I don't do well with moving, and packing, and change
today I packed one half a box then ran away
to do something else. But they canceled school tomorrow 
due to inclement weather so now I'll work twice
as hard tomorrow to make up for my lollygagging today.

I was going to write about it all...I thought that might be cathartic
but it just feels like one more thing I have to do...
so instead here's a picture of the inside of my head!




Saturday, February 6, 2010

moving on...



I'm moving soon. No not here but moving to a delightful little house in an older neighborhood close to the school where I teach.
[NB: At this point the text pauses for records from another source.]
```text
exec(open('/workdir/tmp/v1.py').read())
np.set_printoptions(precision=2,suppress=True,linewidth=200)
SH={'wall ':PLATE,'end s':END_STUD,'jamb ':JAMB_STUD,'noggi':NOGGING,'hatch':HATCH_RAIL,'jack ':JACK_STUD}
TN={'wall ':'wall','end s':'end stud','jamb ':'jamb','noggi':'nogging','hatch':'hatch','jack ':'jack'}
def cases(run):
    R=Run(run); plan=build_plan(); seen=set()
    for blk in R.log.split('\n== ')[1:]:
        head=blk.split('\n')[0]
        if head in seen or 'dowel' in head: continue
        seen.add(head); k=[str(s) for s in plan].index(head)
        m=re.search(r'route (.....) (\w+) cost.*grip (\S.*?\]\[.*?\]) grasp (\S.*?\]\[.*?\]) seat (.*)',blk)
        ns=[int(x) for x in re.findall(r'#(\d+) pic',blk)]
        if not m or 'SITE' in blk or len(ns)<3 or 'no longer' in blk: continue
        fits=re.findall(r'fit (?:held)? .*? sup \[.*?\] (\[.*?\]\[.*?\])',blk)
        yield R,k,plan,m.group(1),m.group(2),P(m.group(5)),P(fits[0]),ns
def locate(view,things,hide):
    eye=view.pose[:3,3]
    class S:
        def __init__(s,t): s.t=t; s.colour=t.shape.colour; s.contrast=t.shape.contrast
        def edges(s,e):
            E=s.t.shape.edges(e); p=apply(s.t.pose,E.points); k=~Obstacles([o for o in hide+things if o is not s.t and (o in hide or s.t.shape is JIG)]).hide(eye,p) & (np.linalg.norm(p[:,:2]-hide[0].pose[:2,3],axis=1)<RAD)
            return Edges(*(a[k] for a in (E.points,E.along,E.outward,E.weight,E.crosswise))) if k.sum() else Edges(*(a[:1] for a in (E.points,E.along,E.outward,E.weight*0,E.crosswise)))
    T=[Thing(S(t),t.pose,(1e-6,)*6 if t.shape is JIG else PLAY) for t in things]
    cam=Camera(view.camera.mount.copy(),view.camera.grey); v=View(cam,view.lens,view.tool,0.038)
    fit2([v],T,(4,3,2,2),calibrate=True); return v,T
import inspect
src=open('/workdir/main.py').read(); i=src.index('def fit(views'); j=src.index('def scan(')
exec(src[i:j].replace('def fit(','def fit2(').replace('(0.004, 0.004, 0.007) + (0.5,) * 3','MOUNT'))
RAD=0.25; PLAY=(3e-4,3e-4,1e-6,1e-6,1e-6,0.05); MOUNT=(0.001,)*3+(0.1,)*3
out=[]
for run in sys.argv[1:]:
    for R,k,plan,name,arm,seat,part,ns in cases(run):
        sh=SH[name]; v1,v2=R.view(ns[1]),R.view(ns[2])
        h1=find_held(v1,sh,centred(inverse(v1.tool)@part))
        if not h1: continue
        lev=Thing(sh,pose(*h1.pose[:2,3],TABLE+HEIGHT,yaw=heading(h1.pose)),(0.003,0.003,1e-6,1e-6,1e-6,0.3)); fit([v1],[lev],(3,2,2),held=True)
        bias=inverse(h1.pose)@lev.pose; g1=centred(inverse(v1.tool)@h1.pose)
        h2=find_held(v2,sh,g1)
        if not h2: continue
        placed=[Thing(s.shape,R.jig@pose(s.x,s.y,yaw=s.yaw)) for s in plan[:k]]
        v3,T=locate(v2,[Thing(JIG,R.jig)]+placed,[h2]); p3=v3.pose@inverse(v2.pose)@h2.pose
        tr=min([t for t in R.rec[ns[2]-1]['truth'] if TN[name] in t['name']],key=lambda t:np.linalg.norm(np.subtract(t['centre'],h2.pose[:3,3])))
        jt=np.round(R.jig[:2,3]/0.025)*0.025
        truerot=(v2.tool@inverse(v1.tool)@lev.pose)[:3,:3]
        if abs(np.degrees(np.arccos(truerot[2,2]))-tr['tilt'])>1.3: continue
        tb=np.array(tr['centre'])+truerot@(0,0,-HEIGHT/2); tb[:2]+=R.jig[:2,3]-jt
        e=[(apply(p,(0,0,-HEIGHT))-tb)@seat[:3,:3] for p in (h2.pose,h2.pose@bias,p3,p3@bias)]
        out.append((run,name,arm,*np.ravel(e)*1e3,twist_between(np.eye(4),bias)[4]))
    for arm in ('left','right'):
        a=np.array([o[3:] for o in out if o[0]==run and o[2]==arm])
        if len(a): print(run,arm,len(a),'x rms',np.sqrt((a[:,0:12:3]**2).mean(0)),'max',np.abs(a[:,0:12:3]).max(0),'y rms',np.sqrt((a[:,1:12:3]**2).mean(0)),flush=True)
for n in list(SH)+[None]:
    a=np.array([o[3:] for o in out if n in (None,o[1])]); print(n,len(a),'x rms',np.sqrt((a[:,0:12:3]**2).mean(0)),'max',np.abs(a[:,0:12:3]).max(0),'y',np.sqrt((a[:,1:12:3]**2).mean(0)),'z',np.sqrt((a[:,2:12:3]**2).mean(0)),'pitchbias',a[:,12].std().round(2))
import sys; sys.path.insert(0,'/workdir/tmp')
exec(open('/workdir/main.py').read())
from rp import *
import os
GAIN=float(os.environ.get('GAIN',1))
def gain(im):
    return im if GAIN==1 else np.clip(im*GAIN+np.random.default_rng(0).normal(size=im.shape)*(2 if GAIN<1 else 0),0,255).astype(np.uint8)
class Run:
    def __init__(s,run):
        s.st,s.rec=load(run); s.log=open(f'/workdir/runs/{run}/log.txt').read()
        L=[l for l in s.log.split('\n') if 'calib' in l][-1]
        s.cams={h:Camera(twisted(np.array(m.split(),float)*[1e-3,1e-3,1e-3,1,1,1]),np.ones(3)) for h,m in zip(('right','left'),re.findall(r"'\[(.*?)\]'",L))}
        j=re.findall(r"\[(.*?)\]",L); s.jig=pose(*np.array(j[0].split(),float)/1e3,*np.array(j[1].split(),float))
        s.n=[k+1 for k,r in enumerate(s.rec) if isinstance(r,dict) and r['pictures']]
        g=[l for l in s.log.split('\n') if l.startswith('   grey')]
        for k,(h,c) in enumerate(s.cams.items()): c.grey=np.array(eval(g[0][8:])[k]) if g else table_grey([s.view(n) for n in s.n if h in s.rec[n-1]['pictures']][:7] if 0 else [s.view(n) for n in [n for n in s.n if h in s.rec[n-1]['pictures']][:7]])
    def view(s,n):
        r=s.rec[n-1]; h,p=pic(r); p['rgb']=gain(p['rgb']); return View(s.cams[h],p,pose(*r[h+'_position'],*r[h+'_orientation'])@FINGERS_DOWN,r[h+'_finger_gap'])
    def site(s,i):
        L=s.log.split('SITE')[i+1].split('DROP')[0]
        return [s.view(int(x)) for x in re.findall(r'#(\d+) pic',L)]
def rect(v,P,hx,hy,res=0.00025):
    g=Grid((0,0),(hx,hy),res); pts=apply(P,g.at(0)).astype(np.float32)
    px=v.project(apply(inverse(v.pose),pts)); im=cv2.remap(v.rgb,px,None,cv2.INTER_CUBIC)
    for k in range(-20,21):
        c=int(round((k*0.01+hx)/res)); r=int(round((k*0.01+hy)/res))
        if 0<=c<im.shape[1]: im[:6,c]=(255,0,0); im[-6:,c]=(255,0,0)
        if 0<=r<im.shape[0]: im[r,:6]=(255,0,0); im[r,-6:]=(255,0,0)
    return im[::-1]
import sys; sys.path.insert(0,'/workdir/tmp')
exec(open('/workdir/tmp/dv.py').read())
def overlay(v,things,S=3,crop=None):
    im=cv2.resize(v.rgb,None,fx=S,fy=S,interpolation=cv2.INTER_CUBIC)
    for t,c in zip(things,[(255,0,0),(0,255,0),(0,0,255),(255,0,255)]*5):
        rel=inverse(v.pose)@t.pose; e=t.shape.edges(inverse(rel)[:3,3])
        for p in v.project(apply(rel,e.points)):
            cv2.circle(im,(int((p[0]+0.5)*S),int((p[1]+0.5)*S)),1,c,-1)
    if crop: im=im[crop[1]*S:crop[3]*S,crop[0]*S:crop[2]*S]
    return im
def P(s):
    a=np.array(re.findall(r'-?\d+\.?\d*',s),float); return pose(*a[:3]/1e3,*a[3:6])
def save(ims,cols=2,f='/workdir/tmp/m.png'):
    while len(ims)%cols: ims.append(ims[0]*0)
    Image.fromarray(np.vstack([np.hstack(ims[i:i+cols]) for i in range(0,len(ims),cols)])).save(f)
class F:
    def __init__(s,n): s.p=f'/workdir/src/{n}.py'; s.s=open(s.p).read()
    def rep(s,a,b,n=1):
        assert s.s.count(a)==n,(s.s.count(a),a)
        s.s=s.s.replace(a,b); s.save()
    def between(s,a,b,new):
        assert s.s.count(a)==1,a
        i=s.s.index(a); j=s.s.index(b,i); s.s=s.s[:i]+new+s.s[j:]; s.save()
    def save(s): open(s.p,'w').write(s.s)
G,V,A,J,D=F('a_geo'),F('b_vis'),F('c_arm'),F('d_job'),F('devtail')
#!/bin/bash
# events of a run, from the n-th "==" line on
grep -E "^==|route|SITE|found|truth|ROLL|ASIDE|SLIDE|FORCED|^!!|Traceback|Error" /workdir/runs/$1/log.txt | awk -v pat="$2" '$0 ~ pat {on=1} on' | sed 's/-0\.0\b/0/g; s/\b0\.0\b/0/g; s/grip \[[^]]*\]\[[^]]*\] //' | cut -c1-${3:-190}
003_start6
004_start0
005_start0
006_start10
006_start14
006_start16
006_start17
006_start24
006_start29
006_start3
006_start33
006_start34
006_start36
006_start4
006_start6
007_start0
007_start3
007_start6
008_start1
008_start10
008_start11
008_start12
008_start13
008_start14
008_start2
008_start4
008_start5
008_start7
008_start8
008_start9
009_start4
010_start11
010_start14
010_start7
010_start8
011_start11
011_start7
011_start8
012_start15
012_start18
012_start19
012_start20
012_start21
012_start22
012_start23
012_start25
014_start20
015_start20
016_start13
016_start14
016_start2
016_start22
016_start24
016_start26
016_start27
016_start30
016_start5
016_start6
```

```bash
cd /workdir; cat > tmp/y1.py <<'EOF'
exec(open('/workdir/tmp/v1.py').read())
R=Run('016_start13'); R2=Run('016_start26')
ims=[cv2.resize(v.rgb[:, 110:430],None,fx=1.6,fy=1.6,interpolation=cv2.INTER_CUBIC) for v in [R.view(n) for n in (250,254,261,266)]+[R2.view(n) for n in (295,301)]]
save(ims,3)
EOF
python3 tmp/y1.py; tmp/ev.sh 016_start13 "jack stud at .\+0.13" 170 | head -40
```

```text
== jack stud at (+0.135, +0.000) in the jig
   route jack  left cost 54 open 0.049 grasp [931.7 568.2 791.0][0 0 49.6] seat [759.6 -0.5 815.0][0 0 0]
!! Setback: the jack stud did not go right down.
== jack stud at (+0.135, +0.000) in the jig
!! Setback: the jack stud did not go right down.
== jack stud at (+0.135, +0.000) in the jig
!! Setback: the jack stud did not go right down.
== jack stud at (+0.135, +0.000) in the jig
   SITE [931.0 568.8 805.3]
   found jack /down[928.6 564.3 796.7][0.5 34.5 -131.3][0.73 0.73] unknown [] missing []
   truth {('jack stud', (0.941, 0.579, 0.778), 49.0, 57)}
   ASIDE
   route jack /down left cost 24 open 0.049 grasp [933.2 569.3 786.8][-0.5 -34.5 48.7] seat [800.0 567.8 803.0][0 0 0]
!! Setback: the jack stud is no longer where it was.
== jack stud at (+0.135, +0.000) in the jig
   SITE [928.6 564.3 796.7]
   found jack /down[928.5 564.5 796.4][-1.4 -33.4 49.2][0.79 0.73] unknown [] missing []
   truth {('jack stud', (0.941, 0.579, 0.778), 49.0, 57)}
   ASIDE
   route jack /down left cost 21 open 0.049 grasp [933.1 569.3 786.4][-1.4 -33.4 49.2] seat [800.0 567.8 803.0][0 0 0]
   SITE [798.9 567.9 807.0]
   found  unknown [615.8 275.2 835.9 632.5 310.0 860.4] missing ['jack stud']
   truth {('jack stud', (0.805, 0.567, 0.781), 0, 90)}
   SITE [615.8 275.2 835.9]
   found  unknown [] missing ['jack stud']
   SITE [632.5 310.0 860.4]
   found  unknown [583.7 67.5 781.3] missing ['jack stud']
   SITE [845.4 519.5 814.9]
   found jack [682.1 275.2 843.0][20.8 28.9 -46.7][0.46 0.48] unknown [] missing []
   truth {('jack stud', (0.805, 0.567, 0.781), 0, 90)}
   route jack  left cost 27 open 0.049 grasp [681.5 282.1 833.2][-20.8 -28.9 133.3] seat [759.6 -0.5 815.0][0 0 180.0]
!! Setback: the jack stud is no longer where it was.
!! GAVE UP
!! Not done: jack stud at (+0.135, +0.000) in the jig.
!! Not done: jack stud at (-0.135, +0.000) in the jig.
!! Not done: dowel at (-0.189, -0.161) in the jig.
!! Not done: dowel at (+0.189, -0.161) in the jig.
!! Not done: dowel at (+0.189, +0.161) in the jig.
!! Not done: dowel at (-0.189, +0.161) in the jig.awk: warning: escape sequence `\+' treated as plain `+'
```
I think I'm going to be very happy in this house but the move itself is a tad overwhelming. But as moves usually go, I will wait until the last minute and then panic and start throwing things in boxes and somehow it will all work out.  I promised myself I would start early and be really organized this time but I don't think that's going to happen. Life tends to get in the way and I procrastinate and make excuses. I should at least make a list, isn't that what people do when they are getting ready to move? Even making a list seems overwhelming at the moment. 

Still...once I get moved there will be sunbeams and bluebirds...I just know it!